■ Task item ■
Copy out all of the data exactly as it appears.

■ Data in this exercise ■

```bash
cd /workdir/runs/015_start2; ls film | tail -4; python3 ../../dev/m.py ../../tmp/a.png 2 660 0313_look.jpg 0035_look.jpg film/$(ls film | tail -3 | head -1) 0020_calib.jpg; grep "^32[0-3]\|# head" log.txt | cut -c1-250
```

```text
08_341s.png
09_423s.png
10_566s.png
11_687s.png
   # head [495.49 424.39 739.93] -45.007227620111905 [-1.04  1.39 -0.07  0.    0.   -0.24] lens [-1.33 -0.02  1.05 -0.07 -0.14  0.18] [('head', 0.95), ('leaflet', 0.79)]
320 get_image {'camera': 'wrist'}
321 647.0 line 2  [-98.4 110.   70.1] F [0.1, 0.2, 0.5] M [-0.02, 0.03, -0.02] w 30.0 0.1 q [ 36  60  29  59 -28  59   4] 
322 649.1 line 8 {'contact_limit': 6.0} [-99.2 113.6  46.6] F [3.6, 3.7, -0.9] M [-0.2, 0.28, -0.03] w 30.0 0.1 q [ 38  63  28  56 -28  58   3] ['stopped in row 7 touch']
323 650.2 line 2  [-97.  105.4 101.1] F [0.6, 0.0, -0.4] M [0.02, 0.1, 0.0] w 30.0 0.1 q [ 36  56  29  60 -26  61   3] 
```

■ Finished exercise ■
```bash
cd /workdir/runs/015_start2; ls film | tail -4; python3 ../../dev/m.py ../../tmp/a.png 2 660 0313_look.jpg 0035_look.jpg film/$(ls film | tail -3 | head -1) 0020_calib.jpg; grep "^32[0-3]\|# head" log.txt | cut -c1-250
```

```text
08_341s.png
09_423s.png
10_566s.png
11_687s.png
   # head [495.49 424.39 739.93] -45.007227620111905 [-1.04  1.39 -0.07  0.    0.   -0.24] lens [-1.33 -0.02  1.05 -0.07 -0.14  0.18] [('head', 0.95), ('leaflet', 0.79)]
320 get_image {'camera': 'wrist'}
321 647.0 line 2  [-98.4 110.   70.1] F [0.1, 0.2, 0.5] M [-0.02, 0.03, -0.02] w 30.0 0.1 q [ 36  60  29  59 -28  59   4] 
322 649.1 line 8 {'contact_limit': 6.0} [-99.2 113.6  46.6] F [3.6, 3.7, -0.9] M [-0.2, 0.28, -0.03] w 30.0 0.1 q [ 38  63  28  56 -28  58   3] ['stopped in row 7 touch']
323 650.2 line 2  [-97.  105.4 101.1] F [0.6, 0.0, -0.4] M [0.02, 0.1, 0.0] w 30.0 0.1 q [ 36  56  29  60 -26  61   3] 
```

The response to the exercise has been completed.